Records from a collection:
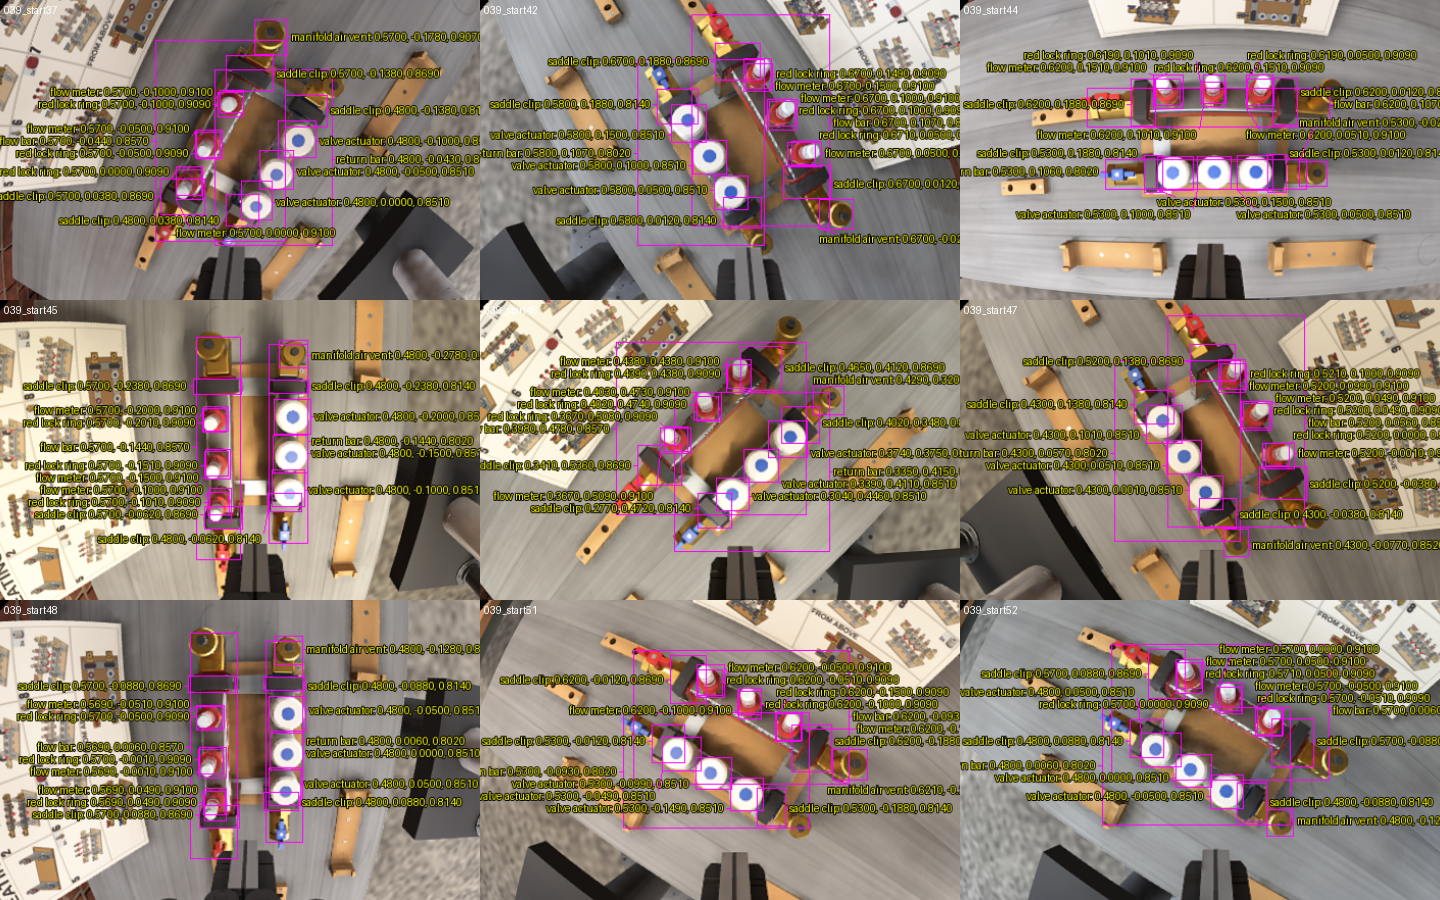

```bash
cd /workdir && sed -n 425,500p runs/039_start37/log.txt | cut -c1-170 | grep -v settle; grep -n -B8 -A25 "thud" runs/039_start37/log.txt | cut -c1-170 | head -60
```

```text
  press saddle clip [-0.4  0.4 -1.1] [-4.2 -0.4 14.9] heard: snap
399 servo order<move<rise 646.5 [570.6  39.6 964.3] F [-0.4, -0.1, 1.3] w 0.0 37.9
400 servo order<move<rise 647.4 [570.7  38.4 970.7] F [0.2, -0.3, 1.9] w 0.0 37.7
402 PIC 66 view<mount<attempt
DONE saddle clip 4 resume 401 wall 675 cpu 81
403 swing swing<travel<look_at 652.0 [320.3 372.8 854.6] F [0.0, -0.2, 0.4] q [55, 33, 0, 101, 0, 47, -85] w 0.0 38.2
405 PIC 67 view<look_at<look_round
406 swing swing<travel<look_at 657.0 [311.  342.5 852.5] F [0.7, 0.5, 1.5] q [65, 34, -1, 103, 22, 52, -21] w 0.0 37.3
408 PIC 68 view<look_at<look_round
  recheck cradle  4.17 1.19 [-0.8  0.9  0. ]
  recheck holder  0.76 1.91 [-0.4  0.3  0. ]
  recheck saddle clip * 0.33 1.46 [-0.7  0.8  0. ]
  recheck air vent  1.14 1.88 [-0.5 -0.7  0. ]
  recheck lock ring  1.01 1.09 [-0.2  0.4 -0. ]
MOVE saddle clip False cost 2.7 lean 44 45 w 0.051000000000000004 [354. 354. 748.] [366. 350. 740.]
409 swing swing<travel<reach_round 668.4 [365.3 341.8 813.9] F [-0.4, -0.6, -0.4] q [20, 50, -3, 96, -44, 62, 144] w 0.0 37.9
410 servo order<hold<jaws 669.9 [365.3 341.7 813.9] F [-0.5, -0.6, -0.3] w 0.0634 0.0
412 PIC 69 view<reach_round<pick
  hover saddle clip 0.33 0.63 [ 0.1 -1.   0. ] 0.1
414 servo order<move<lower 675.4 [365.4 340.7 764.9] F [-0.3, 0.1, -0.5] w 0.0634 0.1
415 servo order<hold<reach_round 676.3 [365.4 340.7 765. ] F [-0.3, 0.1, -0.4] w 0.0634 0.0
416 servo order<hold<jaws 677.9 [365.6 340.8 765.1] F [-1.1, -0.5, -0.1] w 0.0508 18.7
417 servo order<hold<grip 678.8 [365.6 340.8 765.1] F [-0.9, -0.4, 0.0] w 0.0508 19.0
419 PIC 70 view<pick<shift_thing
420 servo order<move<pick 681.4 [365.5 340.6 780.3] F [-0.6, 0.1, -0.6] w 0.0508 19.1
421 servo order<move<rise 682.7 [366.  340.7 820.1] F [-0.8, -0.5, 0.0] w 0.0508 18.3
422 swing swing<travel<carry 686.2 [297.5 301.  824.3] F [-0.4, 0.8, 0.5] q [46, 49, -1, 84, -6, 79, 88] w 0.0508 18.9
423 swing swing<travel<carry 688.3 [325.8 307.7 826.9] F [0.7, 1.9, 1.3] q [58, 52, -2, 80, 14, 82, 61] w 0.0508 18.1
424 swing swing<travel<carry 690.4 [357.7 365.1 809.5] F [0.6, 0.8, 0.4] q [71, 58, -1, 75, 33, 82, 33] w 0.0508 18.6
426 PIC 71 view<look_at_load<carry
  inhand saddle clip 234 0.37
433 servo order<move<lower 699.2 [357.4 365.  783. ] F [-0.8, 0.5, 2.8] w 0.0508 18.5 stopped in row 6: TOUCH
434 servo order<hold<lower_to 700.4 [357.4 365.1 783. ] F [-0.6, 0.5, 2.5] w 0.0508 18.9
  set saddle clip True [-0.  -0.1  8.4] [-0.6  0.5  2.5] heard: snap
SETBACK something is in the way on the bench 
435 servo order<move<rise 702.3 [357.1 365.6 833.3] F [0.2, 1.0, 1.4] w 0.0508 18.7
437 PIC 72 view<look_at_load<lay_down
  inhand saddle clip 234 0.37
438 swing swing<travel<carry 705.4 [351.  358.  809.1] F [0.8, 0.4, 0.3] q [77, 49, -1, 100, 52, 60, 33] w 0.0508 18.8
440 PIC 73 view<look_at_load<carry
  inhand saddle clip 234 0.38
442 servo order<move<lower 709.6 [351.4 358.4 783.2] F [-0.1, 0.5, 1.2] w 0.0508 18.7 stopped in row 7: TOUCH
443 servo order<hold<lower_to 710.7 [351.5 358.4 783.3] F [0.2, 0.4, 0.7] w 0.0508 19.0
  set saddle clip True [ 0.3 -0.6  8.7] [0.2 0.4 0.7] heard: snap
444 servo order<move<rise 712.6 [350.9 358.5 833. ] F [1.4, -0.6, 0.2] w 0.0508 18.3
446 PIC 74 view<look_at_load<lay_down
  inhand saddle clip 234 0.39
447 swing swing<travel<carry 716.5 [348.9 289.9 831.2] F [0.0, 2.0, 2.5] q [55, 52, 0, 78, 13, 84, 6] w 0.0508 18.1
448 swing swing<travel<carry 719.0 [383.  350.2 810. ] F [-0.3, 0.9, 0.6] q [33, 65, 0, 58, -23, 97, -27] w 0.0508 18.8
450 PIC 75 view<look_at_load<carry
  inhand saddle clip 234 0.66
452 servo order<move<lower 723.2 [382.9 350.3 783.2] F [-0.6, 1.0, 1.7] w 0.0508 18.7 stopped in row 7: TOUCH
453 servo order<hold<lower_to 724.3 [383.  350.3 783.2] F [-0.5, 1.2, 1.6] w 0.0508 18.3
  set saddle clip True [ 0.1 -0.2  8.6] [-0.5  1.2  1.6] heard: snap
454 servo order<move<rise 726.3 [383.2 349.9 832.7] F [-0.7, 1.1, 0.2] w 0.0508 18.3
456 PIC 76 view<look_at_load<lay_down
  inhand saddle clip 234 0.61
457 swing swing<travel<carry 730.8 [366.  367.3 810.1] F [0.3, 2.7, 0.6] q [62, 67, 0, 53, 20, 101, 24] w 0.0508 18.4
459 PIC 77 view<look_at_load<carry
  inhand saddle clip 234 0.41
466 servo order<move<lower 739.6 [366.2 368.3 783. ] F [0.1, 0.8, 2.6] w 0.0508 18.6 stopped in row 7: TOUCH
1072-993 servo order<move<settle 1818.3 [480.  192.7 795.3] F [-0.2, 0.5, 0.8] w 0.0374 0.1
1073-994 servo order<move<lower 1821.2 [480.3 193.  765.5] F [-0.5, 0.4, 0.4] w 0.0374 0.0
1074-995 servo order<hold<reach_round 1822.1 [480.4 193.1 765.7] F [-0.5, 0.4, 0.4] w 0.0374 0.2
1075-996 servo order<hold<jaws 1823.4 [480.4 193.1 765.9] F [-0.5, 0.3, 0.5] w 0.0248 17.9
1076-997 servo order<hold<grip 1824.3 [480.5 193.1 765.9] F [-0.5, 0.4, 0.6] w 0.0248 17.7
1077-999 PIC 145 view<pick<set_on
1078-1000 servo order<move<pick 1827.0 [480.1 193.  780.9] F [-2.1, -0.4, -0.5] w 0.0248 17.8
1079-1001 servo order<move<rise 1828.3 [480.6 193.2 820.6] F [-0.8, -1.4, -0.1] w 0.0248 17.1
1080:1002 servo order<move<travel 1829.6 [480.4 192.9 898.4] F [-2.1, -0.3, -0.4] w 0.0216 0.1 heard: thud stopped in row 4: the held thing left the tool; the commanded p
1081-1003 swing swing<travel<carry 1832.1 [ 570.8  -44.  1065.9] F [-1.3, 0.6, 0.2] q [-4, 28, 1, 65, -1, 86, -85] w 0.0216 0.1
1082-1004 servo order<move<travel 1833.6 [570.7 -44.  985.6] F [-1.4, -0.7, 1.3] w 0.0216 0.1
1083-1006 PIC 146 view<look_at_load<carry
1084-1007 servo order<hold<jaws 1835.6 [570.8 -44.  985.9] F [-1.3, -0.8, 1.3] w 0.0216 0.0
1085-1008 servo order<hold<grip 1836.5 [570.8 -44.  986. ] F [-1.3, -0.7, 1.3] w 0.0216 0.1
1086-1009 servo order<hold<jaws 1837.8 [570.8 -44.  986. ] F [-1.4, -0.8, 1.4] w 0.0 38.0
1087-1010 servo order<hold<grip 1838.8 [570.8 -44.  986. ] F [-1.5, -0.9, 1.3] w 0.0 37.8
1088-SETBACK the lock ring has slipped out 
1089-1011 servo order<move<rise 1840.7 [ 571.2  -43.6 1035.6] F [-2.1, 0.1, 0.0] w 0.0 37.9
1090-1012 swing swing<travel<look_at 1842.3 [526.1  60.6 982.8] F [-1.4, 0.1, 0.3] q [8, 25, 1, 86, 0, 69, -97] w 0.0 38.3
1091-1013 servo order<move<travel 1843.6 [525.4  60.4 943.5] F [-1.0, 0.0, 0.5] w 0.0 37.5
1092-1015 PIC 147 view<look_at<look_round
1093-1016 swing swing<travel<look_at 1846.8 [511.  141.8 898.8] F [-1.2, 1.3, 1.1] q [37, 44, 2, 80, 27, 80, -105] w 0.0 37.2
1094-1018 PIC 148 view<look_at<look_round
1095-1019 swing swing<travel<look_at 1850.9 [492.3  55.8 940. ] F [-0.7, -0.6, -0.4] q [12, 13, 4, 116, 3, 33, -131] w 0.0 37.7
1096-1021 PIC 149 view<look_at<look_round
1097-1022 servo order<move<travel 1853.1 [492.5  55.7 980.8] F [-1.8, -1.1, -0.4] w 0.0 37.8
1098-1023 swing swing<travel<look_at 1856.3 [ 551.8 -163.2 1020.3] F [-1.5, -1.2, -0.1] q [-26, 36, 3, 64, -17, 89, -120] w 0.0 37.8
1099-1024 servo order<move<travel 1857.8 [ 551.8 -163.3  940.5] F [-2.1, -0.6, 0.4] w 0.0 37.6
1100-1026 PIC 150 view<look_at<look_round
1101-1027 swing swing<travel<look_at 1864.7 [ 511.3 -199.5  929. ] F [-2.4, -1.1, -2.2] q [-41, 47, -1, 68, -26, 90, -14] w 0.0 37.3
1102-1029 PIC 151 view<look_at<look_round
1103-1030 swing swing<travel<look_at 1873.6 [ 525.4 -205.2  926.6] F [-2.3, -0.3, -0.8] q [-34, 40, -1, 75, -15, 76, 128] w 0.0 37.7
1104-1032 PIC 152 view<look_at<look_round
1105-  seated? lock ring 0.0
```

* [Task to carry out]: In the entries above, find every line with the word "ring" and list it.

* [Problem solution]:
  recheck lock ring  1.01 1.09 [-0.2  0.4 -0. ]
1088-SETBACK the lock ring has slipped out 
1105-  seated? lock ring 0.0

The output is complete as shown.